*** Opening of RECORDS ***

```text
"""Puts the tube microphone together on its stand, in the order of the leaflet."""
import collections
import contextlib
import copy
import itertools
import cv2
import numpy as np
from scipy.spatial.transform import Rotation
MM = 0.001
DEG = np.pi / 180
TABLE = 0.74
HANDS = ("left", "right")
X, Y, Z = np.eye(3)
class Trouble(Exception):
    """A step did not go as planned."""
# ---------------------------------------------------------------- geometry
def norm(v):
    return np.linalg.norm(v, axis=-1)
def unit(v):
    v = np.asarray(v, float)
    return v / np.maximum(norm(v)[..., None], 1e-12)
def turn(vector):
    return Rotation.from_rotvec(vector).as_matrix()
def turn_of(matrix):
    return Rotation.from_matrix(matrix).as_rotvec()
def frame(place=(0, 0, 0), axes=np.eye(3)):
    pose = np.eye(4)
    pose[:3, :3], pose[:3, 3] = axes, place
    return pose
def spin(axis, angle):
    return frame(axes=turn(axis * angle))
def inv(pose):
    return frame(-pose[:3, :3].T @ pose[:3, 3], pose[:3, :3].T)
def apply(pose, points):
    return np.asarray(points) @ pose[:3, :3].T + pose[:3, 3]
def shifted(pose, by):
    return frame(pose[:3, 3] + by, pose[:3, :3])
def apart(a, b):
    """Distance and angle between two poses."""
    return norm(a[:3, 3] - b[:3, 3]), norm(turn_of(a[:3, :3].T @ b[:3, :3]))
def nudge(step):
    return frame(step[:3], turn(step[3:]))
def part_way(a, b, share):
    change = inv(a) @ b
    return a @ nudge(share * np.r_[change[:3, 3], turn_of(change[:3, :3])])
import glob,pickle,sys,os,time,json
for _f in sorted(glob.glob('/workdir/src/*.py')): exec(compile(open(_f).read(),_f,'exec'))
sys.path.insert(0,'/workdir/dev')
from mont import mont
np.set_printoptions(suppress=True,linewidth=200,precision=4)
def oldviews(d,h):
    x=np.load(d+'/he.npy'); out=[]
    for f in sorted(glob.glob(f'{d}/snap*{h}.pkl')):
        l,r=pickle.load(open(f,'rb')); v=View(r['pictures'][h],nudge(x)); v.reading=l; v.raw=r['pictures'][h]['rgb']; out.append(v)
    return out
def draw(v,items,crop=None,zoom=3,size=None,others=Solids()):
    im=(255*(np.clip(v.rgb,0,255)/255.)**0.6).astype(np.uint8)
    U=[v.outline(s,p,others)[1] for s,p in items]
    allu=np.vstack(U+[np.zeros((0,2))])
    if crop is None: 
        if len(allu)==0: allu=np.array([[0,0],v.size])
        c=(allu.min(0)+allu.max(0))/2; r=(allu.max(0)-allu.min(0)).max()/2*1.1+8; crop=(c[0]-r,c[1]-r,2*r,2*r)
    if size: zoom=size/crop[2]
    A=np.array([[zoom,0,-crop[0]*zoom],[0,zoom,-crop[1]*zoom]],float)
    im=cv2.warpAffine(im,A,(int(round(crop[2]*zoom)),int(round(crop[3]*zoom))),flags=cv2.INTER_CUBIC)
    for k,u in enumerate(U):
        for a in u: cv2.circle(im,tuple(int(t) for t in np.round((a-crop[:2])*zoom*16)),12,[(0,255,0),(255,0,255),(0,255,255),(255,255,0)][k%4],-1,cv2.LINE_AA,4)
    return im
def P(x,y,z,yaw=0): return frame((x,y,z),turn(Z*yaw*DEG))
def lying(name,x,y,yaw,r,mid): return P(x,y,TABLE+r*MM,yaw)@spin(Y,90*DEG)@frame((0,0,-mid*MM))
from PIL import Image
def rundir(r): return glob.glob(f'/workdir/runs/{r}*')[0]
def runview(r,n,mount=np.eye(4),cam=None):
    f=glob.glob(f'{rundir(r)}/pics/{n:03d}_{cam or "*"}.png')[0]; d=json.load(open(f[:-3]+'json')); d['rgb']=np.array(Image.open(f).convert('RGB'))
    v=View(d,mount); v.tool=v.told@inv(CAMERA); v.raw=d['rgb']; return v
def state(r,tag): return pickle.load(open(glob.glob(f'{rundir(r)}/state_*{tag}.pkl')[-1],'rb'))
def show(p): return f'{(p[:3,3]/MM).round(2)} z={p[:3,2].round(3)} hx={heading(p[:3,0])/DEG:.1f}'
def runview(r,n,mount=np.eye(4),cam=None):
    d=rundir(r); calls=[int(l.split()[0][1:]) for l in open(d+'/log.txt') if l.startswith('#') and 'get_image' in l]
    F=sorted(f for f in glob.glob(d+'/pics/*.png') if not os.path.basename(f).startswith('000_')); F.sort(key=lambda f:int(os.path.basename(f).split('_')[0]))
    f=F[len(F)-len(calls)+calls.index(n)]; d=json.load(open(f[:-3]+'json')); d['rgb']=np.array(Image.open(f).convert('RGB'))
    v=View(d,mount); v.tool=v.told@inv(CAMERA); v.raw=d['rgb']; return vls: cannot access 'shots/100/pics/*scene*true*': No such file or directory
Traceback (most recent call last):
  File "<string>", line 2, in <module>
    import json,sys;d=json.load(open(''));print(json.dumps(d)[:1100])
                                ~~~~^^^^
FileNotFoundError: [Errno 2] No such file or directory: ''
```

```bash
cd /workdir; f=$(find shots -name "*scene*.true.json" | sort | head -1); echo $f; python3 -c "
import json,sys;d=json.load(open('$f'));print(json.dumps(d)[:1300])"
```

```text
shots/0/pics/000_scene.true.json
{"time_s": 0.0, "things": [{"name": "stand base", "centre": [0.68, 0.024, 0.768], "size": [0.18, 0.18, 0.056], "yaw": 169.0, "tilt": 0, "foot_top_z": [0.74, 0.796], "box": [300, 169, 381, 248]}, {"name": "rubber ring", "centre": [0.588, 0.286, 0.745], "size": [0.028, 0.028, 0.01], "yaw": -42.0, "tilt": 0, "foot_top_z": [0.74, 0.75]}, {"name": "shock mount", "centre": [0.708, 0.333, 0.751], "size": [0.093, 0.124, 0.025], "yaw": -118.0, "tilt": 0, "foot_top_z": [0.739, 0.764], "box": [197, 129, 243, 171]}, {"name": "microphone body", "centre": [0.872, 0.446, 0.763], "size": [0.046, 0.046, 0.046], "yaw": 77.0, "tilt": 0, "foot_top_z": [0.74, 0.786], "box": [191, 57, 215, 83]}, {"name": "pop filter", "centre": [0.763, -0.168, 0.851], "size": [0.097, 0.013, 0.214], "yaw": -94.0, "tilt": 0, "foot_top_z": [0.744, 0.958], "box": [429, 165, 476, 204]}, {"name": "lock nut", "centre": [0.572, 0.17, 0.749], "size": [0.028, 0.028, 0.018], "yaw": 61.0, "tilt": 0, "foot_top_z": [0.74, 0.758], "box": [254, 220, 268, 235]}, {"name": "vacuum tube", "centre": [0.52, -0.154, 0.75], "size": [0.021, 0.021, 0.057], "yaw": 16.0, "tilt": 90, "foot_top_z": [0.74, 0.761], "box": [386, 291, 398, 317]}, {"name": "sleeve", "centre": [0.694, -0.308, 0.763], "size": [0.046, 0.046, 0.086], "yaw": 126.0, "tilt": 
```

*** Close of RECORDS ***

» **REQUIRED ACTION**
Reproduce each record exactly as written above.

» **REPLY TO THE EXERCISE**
```text
"""Puts the tube microphone together on its stand, in the order of the leaflet."""
import collections
import contextlib
import copy
import itertools
import cv2
import numpy as np
from scipy.spatial.transform import Rotation
MM = 0.001
DEG = np.pi / 180
TABLE = 0.74
HANDS = ("left", "right")
X, Y, Z = np.eye(3)
class Trouble(Exception):
    """A step did not go as planned."""
# ---------------------------------------------------------------- geometry
def norm(v):
    return np.linalg.norm(v, axis=-1)
def unit(v):
    v = np.asarray(v, float)
    return v / np.maximum(norm(v)[..., None], 1e-12)
def turn(vector):
    return Rotation.from_rotvec(vector).as_matrix()
def turn_of(matrix):
    return Rotation.from_matrix(matrix).as_rotvec()
def frame(place=(0, 0, 0), axes=np.eye(3)):
    pose = np.eye(4)
    pose[:3, :3], pose[:3, 3] = axes, place
    return pose
def spin(axis, angle):
    return frame(axes=turn(axis * angle))
def inv(pose):
    return frame(-pose[:3, :3].T @ pose[:3, 3], pose[:3, :3].T)
def apply(pose, points):
    return np.asarray(points) @ pose[:3, :3].T + pose[:3, 3]
def shifted(pose, by):
    return frame(pose[:3, 3] + by, pose[:3, :3])
def apart(a, b):
    """Distance and angle between two poses."""
    return norm(a[:3, 3] - b[:3, 3]), norm(turn_of(a[:3, :3].T @ b[:3, :3]))
def nudge(step):
    return frame(step[:3], turn(step[3:]))
def part_way(a, b, share):
    change = inv(a) @ b
    return a @ nudge(share * np.r_[change[:3, 3], turn_of(change[:3, :3])])
import glob,pickle,sys,os,time,json
for _f in sorted(glob.glob('/workdir/src/*.py')): exec(compile(open(_f).read(),_f,'exec'))
sys.path.insert(0,'/workdir/dev')
from mont import mont
np.set_printoptions(suppress=True,linewidth=200,precision=4)
def oldviews(d,h):
    x=np.load(d+'/he.npy'); out=[]
    for f in sorted(glob.glob(f'{d}/snap*{h}.pkl')):
        l,r=pickle.load(open(f,'rb')); v=View(r['pictures'][h],nudge(x)); v.reading=l; v.raw=r['pictures'][h]['rgb']; out.append(v)
    return out
def draw(v,items,crop=None,zoom=3,size=None,others=Solids()):
    im=(255*(np.clip(v.rgb,0,255)/255.)**0.6).astype(np.uint8)
    U=[v.outline(s,p,others)[1] for s,p in items]
    allu=np.vstack(U+[np.zeros((0,2))])
    if crop is None: 
        if len(allu)==0: allu=np.array([[0,0],v.size])
        c=(allu.min(0)+allu.max(0))/2; r=(allu.max(0)-allu.min(0)).max()/2*1.1+8; crop=(c[0]-r,c[1]-r,2*r,2*r)
    if size: zoom=size/crop[2]
    A=np.array([[zoom,0,-crop[0]*zoom],[0,zoom,-crop[1]*zoom]],float)
    im=cv2.warpAffine(im,A,(int(round(crop[2]*zoom)),int(round(crop[3]*zoom))),flags=cv2.INTER_CUBIC)
    for k,u in enumerate(U):
        for a in u: cv2.circle(im,tuple(int(t) for t in np.round((a-crop[:2])*zoom*16)),12,[(0,255,0),(255,0,255),(0,255,255),(255,255,0)][k%4],-1,cv2.LINE_AA,4)
    return im
def P(x,y,z,yaw=0): return frame((x,y,z),turn(Z*yaw*DEG))
def lying(name,x,y,yaw,r,mid): return P(x,y,TABLE+r*MM,yaw)@spin(Y,90*DEG)@frame((0,0,-mid*MM))
from PIL import Image
def rundir(r): return glob.glob(f'/workdir/runs/{r}*')[0]
def runview(r,n,mount=np.eye(4),cam=None):
    f=glob.glob(f'{rundir(r)}/pics/{n:03d}_{cam or "*"}.png')[0]; d=json.load(open(f[:-3]+'json')); d['rgb']=np.array(Image.open(f).convert('RGB'))
    v=View(d,mount); v.tool=v.told@inv(CAMERA); v.raw=d['rgb']; return v
def state(r,tag): return pickle.load(open(glob.glob(f'{rundir(r)}/state_*{tag}.pkl')[-1],'rb'))
def show(p): return f'{(p[:3,3]/MM).round(2)} z={p[:3,2].round(3)} hx={heading(p[:3,0])/DEG:.1f}'
def runview(r,n,mount=np.eye(4),cam=None):
    d=rundir(r); calls=[int(l.split()[0][1:]) for l in open(d+'/log.txt') if l.startswith('#') and 'get_image' in l]
    F=sorted(f for f in glob.glob(d+'/pics/*.png') if not os.path.basename(f).startswith('000_')); F.sort(key=lambda f:int(os.path.basename(f).split('_')[0]))
    f=F[len(F)-len(calls)+calls.index(n)]; d=json.load(open(f[:-3]+'json')); d['rgb']=np.array(Image.open(f).convert('RGB'))
    v=View(d,mount); v.tool=v.told@inv(CAMERA); v.raw=d['rgb']; return vls: cannot access 'shots/100/pics/*scene*true*': No such file or directory
Traceback (most recent call last):
  File "<string>", line 2, in <module>
    import json,sys;d=json.load(open(''));print(json.dumps(d)[:1100])
                                ~~~~^^^^
FileNotFoundError: [Errno 2] No such file or directory: ''
```

```bash
cd /workdir; f=$(find shots -name "*scene*.true.json" | sort | head -1); echo $f; python3 -c "
import json,sys;d=json.load(open('$f'));print(json.dumps(d)[:1300])"
```

```text
shots/0/pics/000_scene.true.json
{"time_s": 0.0, "things": [{"name": "stand base", "centre": [0.68, 0.024, 0.768], "size": [0.18, 0.18, 0.056], "yaw": 169.0, "tilt": 0, "foot_top_z": [0.74, 0.796], "box": [300, 169, 381, 248]}, {"name": "rubber ring", "centre": [0.588, 0.286, 0.745], "size": [0.028, 0.028, 0.01], "yaw": -42.0, "tilt": 0, "foot_top_z": [0.74, 0.75]}, {"name": "shock mount", "centre": [0.708, 0.333, 0.751], "size": [0.093, 0.124, 0.025], "yaw": -118.0, "tilt": 0, "foot_top_z": [0.739, 0.764], "box": [197, 129, 243, 171]}, {"name": "microphone body", "centre": [0.872, 0.446, 0.763], "size": [0.046, 0.046, 0.046], "yaw": 77.0, "tilt": 0, "foot_top_z": [0.74, 0.786], "box": [191, 57, 215, 83]}, {"name": "pop filter", "centre": [0.763, -0.168, 0.851], "size": [0.097, 0.013, 0.214], "yaw": -94.0, "tilt": 0, "foot_top_z": [0.744, 0.958], "box": [429, 165, 476, 204]}, {"name": "lock nut", "centre": [0.572, 0.17, 0.749], "size": [0.028, 0.028, 0.018], "yaw": 61.0, "tilt": 0, "foot_top_z": [0.74, 0.758], "box": [254, 220, 268, 235]}, {"name": "vacuum tube", "centre": [0.52, -0.154, 0.75], "size": [0.021, 0.021, 0.057], "yaw": 16.0, "tilt": 90, "foot_top_z": [0.74, 0.761], "box": [386, 291, 398, 317]}, {"name": "sleeve", "centre": [0.694, -0.308, 0.763], "size": [0.046, 0.046, 0.086], "yaw": 126.0, "tilt": 
```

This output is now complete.